Time of the day was grouped into three categories based on triage time: daytime (8 a.m.-4 p.m.), early evening (4 p.m.-12 a.m.), and midnight (12 a.m.-8 a.m.). Such categorization corresponds to the time shifts of the ED sites, with changes in staffing and other resources. Days of the week were grouped into two categories: weekdays (Monday through Friday) and weekends (Saturday and Sunday) based on triage time.
Main reason for visit was categorized into five categories using ICD 10 codes: "Mental and behavioral disorders" (ICD codes starting with F), "Pregnancy, childbirth, and the puerperium" (ICD codes starting with O), "Diseases of the circulatory system" (ICD codes starting with I), "Injury, poisoning, or external causes of morbidity and mortality" (ICD codes starting with S, T, V, or Y), and other reasons.

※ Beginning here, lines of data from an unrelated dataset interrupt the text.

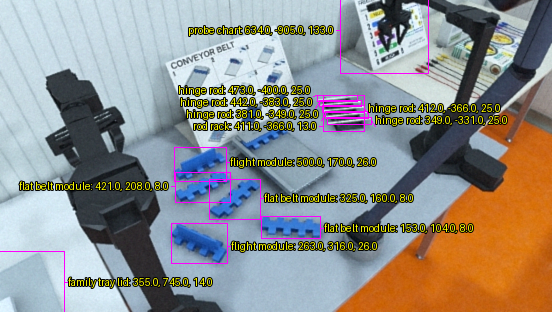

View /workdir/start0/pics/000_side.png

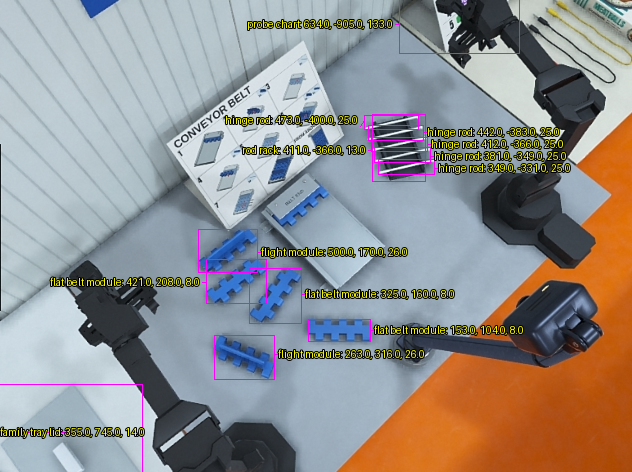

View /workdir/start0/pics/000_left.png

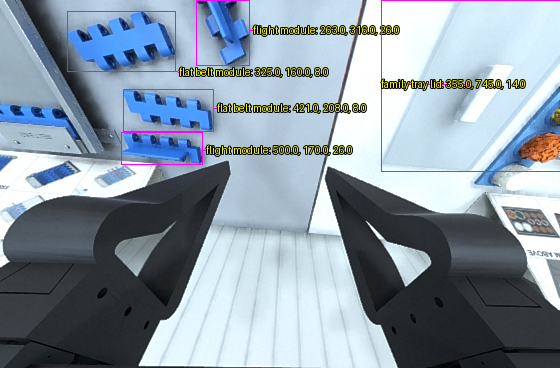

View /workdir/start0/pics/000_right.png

Level of emergency was determined at triage (triage level). There are five possible levels: Resuscitation, Emergency, Urgent, Less Urgent, and Non Urgent. As mentioned above, those with triage levels Resuscitation or Emergency were excluded.

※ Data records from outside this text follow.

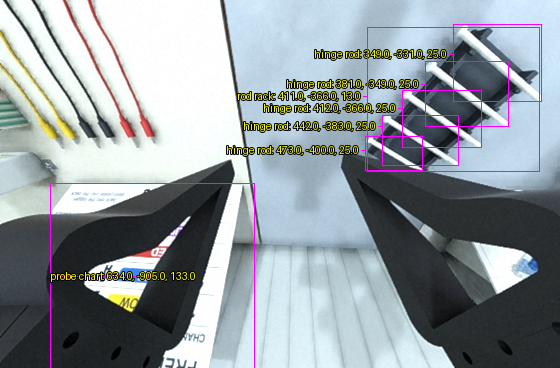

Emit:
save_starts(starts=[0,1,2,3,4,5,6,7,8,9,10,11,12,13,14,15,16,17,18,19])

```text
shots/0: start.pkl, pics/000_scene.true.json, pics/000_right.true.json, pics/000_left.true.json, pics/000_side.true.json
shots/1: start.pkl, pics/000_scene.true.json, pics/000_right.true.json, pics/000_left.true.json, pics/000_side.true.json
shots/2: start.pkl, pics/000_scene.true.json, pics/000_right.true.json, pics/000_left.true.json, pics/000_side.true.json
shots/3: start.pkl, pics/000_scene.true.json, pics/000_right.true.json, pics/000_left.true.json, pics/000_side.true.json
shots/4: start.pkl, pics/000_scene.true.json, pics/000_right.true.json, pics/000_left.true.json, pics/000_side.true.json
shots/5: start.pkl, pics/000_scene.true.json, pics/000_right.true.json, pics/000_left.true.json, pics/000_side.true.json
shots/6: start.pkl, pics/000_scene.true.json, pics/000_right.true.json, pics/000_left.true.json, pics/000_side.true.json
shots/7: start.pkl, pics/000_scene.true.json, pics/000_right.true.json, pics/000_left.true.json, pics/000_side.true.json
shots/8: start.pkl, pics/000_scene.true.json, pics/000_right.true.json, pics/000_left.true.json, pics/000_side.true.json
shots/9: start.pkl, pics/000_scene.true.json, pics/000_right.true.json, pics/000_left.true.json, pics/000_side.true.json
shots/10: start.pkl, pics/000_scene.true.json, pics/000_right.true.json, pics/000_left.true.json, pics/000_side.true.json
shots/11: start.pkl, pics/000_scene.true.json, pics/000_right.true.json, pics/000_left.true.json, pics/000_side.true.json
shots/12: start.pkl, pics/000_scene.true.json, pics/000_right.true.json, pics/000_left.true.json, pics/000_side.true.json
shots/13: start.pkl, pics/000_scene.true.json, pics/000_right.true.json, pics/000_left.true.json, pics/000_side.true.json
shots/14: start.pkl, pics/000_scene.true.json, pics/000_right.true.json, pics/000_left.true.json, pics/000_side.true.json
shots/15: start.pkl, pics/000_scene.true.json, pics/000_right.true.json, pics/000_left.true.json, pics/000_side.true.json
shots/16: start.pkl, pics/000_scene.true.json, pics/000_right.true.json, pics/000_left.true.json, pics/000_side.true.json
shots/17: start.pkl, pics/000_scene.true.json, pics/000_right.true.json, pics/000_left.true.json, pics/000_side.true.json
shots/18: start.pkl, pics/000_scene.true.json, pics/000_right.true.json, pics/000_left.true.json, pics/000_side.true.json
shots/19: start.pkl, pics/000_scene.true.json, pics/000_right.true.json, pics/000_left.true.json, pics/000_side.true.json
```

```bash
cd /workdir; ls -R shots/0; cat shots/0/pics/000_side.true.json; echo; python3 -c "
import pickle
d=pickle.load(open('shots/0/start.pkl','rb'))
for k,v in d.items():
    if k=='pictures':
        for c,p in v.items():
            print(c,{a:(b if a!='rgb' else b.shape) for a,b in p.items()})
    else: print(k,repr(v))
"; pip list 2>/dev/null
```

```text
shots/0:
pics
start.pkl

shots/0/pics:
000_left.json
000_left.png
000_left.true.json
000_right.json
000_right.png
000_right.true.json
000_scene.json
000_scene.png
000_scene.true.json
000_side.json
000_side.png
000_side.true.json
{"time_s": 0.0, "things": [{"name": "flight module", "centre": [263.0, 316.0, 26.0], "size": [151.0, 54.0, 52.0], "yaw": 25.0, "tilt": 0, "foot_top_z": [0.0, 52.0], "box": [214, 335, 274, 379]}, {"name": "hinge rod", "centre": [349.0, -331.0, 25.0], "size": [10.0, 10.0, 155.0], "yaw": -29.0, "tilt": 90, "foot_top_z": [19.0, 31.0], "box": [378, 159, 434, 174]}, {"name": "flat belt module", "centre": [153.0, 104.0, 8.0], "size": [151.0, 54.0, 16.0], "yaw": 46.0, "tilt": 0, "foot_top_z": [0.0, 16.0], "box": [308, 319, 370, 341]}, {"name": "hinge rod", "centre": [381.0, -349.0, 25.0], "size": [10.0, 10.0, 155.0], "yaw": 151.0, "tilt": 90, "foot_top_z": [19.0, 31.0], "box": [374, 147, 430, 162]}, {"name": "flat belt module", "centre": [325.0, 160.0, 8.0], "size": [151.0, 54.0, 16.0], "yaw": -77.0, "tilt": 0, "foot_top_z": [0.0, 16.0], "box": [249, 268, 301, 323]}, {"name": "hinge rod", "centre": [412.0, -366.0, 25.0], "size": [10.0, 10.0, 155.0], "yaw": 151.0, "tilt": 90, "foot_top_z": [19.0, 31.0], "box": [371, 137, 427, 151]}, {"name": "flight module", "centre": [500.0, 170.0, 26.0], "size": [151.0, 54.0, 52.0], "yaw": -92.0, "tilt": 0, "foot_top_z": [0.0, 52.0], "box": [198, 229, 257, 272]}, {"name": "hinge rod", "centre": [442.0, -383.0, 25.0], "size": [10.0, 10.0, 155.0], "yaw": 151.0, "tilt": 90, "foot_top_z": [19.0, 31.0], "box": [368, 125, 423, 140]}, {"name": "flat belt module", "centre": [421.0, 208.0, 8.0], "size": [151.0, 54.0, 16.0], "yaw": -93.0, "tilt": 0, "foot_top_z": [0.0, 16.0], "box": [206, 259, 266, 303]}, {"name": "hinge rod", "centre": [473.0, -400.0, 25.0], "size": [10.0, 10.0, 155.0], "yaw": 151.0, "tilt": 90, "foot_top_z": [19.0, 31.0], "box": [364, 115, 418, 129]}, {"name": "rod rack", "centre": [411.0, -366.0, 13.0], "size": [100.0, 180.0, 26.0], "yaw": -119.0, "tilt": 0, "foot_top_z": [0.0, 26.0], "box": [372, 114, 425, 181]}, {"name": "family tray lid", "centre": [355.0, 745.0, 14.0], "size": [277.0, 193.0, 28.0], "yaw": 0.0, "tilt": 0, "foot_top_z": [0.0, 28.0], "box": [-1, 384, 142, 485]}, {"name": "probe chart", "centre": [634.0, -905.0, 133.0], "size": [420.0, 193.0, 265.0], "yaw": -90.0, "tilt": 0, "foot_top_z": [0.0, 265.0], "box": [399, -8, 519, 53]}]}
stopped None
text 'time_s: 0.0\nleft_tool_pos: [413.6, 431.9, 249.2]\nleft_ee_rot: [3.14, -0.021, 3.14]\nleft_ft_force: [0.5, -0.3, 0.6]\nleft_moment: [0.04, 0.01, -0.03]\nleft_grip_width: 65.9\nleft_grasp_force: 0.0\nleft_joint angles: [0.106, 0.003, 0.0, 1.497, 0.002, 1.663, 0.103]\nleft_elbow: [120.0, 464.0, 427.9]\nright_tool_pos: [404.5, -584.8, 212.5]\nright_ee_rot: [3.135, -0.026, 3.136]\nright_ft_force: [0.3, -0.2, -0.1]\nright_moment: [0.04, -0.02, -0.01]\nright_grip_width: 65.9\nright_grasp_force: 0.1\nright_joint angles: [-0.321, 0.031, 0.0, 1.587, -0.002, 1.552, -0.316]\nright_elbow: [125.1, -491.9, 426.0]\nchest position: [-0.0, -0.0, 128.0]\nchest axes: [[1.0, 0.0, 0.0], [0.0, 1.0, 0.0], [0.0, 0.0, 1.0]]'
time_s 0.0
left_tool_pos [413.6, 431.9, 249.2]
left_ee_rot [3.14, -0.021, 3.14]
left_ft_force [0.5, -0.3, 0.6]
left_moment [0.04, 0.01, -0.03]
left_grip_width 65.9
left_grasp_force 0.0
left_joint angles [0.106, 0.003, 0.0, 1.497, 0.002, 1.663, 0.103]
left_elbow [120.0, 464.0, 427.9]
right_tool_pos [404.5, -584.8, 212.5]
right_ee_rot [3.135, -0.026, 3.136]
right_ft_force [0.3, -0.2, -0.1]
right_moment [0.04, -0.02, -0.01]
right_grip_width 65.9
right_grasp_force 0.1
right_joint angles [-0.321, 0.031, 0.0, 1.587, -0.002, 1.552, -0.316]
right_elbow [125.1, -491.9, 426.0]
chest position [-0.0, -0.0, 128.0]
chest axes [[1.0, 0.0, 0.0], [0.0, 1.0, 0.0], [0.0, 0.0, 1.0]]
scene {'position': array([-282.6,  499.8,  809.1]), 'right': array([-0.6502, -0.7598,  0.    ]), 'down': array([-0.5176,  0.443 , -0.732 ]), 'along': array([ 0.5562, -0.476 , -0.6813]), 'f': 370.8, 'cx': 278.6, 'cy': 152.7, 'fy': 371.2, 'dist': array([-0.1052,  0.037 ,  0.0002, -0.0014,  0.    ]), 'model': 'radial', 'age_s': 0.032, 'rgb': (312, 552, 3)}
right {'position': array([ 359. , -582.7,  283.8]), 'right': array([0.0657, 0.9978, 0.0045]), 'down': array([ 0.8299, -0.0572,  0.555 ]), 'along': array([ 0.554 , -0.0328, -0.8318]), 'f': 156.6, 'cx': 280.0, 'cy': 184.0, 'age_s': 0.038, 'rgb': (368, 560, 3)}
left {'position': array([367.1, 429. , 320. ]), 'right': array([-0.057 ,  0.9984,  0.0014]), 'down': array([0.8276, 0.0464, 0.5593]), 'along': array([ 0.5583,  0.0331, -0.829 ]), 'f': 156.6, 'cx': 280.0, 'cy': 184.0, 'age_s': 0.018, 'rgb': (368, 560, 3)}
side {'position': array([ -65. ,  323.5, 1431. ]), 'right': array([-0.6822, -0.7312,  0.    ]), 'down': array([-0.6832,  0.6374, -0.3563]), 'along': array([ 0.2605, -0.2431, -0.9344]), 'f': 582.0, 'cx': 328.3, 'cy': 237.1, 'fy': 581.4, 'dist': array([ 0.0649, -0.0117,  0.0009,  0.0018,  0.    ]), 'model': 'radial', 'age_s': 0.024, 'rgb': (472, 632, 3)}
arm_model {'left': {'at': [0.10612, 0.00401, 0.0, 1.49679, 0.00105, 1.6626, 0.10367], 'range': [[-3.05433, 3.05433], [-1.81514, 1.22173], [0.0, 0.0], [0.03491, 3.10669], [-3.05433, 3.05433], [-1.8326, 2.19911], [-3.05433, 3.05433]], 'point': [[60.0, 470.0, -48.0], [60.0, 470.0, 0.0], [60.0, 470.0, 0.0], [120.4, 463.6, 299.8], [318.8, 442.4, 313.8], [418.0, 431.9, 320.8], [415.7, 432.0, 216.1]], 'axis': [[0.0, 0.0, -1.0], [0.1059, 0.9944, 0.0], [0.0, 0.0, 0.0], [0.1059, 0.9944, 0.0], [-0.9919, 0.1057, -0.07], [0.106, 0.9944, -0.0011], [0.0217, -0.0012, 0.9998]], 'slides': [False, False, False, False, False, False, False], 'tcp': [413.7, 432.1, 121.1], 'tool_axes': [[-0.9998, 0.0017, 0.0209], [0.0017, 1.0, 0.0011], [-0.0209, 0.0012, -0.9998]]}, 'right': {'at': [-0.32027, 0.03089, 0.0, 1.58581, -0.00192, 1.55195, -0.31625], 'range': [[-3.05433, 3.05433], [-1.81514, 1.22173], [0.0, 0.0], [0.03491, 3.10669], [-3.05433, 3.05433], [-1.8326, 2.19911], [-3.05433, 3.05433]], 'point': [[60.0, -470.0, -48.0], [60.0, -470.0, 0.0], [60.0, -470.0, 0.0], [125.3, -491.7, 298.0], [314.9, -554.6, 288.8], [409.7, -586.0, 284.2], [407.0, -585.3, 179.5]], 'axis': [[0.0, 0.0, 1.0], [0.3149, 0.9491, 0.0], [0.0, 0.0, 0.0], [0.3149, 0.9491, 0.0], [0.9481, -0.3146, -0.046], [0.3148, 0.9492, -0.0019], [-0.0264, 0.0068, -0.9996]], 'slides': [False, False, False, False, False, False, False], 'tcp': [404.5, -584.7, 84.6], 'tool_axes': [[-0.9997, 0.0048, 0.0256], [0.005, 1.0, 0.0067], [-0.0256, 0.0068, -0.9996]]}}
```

Wait time was defined as the time between registration and discharge ("door to door"). Another measure of ED wait time, namely the time between registration and initial assessment by a physician ("door to doctor"), was also used in the literature; however, since such wait time was not published in the website, we did not use it in the analysis. Differences in wait times were grouped into three categories: No difference; UH shorter; VH shorter.
Data analysis
Rate of wait time exceeding 4 h and the mean, standard deviation, and 95th percentile of wait times in the two sites were used as indicators for the likelihood of lengthy wait times in the descriptive analysis. The patients' selection of ED sites was used as the outcome variable in the logistic regression. Independent variables include the patients' demographic and clinical variables, the characteristics of the timing of the visit, and the distances between the patients' residences to the two ED sites.
Univariate analyses were performed on all covariates, and those with a p value less than 0.10 were included in the multivariate model. An interaction variable between the difference in wait time and the dummy variable "period" was included in the multivariate model to test the hypothesis that the publication of wait time information led to more patients selecting the site with shorter wait time. Given the likely lack of independence among the visits of the same patient, we used the Huber-White method to correct for heteroscedasticity and for correlated responses from cluster samples [23].
Data analyses were carried out using R 2.11.0 [24].